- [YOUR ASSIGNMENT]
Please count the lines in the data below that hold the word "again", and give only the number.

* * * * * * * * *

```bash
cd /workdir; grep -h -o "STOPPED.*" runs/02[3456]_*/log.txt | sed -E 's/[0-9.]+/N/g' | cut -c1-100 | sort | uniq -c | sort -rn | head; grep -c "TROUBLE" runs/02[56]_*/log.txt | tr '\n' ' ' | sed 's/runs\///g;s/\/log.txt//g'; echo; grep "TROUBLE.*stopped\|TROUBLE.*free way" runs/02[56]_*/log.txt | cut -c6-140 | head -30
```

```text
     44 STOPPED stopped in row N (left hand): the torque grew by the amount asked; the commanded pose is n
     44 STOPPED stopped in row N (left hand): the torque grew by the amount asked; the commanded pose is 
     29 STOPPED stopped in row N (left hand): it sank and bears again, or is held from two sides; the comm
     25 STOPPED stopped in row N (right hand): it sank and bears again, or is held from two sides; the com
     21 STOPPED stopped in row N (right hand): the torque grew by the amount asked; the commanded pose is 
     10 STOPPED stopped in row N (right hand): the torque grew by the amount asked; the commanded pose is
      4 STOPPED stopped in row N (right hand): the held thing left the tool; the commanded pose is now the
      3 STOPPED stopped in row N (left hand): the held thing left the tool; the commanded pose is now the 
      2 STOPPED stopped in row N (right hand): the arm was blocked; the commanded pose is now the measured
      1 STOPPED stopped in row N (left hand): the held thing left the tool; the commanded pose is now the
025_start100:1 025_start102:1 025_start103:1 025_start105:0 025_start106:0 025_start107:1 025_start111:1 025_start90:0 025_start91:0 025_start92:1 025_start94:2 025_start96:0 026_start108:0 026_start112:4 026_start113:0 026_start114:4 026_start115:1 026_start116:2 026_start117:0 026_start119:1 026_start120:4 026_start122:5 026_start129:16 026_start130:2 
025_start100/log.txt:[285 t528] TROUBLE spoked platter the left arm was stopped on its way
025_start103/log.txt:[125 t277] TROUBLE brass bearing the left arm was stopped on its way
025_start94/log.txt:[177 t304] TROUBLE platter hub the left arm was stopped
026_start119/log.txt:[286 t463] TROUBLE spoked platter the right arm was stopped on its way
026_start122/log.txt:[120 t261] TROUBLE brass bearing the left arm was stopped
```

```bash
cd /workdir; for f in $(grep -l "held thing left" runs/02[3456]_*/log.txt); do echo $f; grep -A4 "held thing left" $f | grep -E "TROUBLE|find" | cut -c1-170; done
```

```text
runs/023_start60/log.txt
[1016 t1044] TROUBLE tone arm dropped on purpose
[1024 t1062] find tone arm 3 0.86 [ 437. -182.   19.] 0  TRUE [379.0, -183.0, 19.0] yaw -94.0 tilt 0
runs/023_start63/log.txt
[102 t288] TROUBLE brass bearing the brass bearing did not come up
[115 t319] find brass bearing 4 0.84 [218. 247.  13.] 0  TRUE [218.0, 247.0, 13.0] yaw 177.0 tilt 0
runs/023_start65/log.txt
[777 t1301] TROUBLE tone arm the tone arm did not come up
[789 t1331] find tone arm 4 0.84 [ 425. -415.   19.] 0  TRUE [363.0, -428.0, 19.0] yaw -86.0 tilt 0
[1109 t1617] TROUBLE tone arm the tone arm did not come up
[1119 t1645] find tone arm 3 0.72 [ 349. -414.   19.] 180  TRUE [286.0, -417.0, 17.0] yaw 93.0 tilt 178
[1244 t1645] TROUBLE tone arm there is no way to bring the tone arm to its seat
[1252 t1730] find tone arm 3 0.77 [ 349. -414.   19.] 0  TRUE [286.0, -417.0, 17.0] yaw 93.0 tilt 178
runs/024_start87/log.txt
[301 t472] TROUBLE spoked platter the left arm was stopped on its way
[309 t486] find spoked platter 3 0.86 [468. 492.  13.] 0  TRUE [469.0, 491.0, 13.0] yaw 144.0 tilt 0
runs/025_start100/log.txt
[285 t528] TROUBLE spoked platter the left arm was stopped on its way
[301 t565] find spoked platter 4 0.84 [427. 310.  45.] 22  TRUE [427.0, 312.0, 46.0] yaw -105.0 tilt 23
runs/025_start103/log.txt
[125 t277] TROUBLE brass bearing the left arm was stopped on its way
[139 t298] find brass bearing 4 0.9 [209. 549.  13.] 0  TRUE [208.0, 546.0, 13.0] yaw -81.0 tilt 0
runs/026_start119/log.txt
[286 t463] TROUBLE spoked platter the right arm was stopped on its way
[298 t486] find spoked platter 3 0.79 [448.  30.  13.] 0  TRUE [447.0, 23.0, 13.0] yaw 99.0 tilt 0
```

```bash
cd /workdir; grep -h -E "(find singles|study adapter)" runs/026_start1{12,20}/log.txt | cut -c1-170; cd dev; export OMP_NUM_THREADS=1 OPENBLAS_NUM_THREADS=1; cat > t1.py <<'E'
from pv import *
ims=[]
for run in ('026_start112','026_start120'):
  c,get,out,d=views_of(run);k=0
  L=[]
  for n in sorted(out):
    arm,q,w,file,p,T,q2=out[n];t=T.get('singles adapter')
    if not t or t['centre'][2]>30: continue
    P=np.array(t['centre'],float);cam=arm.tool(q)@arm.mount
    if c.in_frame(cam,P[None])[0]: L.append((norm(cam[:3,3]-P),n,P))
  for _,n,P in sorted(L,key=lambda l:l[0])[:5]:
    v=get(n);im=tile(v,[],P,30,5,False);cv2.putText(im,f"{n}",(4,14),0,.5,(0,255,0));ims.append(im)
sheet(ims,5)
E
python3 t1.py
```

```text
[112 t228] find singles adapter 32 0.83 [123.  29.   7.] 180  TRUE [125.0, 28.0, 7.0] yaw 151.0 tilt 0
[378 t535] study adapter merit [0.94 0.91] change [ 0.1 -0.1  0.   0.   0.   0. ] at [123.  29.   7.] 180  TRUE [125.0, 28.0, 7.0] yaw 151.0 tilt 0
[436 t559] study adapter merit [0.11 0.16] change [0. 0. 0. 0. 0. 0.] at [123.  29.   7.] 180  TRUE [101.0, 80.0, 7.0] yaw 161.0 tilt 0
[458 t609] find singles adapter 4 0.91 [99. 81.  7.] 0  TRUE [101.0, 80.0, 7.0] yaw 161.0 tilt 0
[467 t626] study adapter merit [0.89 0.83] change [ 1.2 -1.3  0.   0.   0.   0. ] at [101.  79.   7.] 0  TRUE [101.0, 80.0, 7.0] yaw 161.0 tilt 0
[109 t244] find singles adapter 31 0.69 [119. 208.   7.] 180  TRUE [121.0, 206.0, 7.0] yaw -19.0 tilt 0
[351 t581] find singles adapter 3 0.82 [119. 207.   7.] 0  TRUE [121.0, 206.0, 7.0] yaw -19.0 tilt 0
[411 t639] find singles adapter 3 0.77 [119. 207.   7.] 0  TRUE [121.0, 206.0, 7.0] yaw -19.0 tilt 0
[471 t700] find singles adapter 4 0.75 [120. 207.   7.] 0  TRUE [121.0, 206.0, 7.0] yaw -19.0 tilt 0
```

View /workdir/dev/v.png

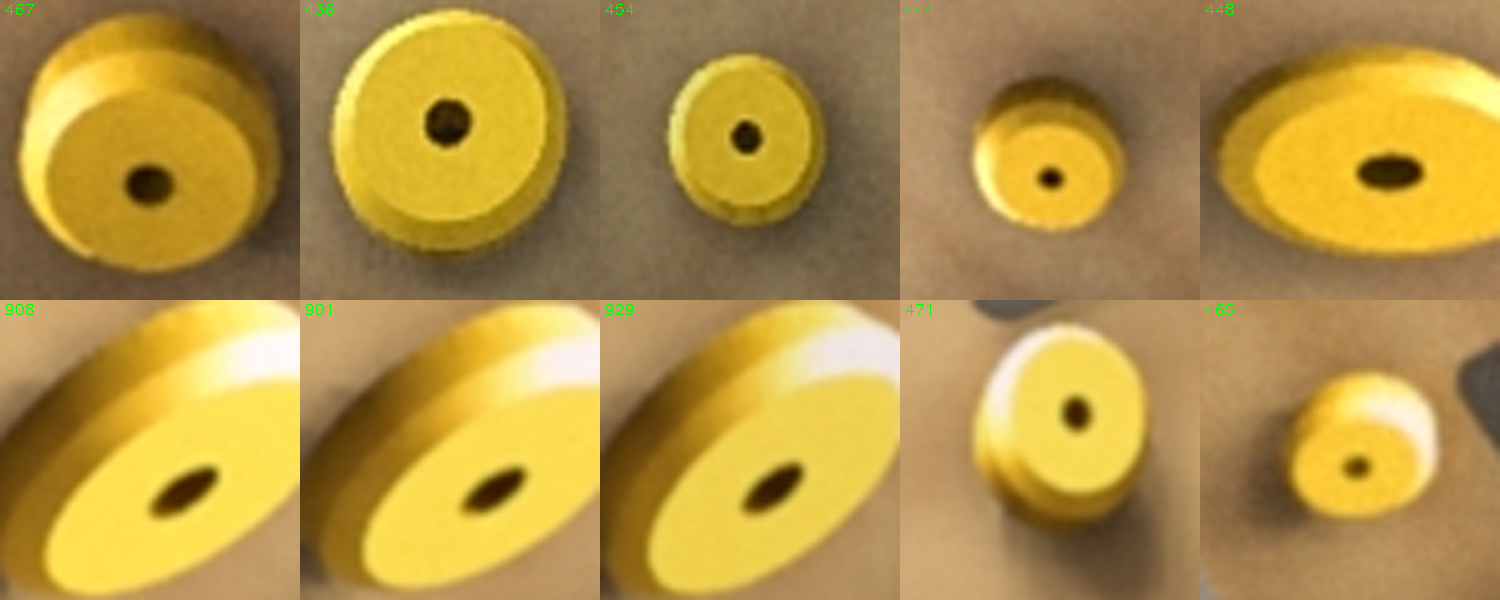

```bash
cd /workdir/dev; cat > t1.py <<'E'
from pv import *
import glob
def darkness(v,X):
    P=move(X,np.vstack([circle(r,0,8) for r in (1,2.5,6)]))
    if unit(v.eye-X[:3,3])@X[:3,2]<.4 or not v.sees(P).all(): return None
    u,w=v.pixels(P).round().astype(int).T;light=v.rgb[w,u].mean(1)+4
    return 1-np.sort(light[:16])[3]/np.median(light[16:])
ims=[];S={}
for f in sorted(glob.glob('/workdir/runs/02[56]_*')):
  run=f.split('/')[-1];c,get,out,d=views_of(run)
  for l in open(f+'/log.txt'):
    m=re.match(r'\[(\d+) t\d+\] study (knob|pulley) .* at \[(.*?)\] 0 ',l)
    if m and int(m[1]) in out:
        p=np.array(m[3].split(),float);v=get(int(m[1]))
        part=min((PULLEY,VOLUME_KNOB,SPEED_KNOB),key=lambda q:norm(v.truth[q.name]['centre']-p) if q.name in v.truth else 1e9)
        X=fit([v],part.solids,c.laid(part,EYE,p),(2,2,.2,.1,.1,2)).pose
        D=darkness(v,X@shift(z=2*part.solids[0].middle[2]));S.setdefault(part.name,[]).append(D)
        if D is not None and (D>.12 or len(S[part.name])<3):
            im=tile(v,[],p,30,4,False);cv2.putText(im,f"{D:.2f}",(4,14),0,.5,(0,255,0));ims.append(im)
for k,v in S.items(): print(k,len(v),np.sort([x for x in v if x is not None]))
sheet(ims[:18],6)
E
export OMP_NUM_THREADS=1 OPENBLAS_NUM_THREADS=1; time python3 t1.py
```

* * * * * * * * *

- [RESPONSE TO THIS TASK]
2